We note that Larry Platt, a participant in some of the robberies, testified extensively against the defendants. His testimony, however, was not so damaging to them as to render Agent Neal‘s testimony harmless. Platt had no first-hand knowledge of Ross‘s murder, and he testified only to a series of conversations about “issuing a plane ticket” to Ross, conversations that he admits he never told anyone about until after he was charged in the robberies. Agent Neal‘s testimony contained conversations and details that were absent from Platt‘s testimony, particularly regarding the defendants’ efforts to get money to pay hit men and to discover whether Ross‘s murder had been accomplished. The defendants also subjected Platt to rigorous cross-examination as an interested witness whose story had changed dramatically, and the jury may well have found his testimony inadequate to support a guilty verdict beyond a reasonable doubt had it not been buttressed by Agent Neal‘s supporting information and opinions.
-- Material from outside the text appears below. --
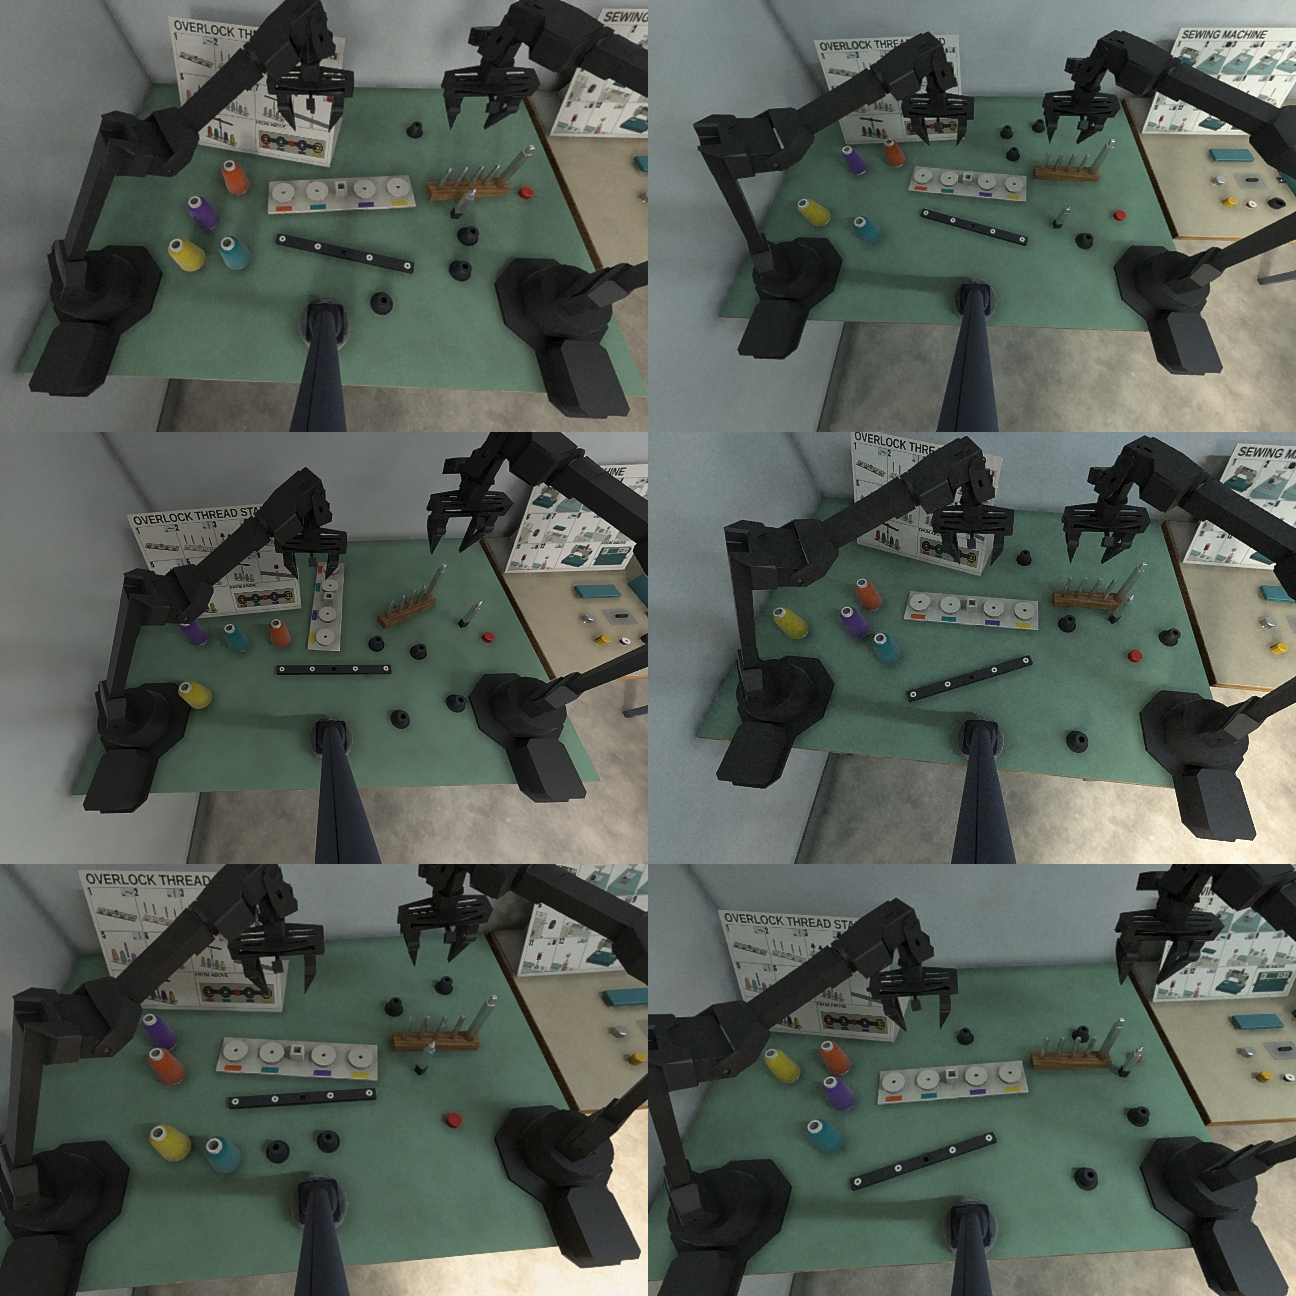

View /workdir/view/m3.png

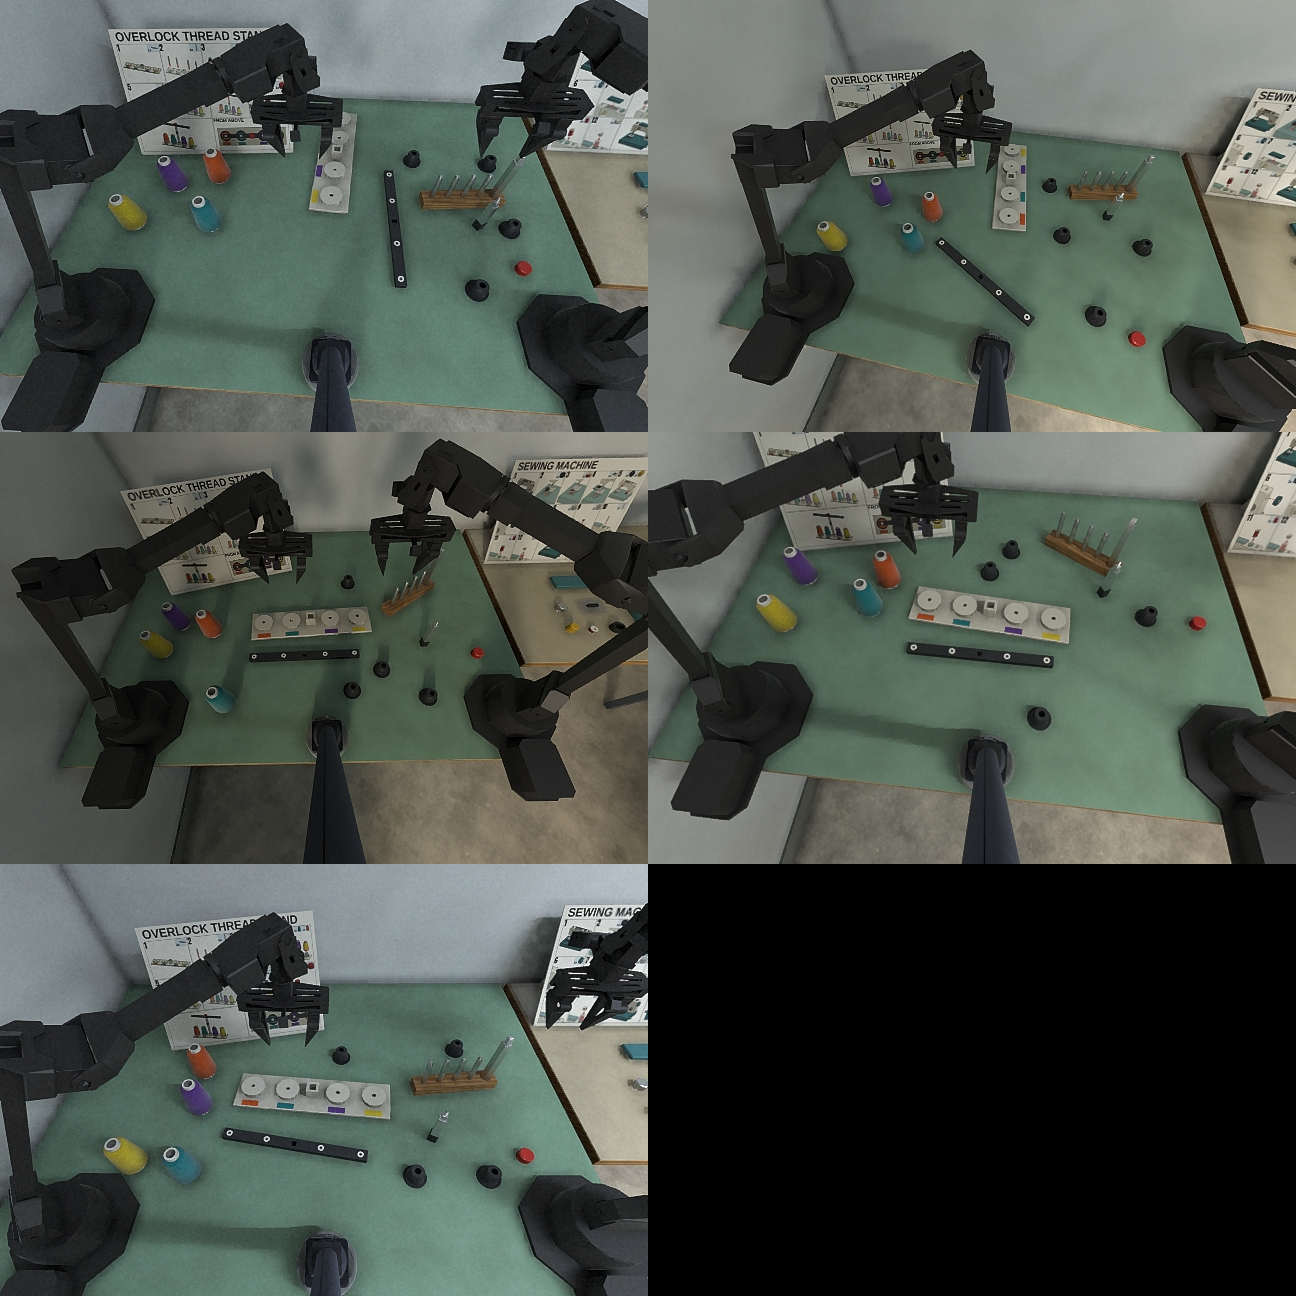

Moreover, the jury may well have been inclined to give Agent Neal‘s conclusions undue weight because of her status as an FBI agent. Despite the fact that the court did not qualify her as an expert, Agent Neal was identified as a law enforcement officer, and we cannot rule out the possibility that the jurors may have been inclined to substitute her conclusions on the ultimate issue of the defendants’ guilt for their own. In a word, Agent Neal‘s testimony so invaded the province of the jury that we cannot with confidence say that there was no significant possibility that it had substantial impact on the jury. Accordingly, we must set aside the convictions.
The judgments of conviction are reversed, and the case is remanded to the district court for new trial.
A true copy.
Attest:
CLERK, U.S. COURT OF APPEALS, EIGHTH CIRCUIT.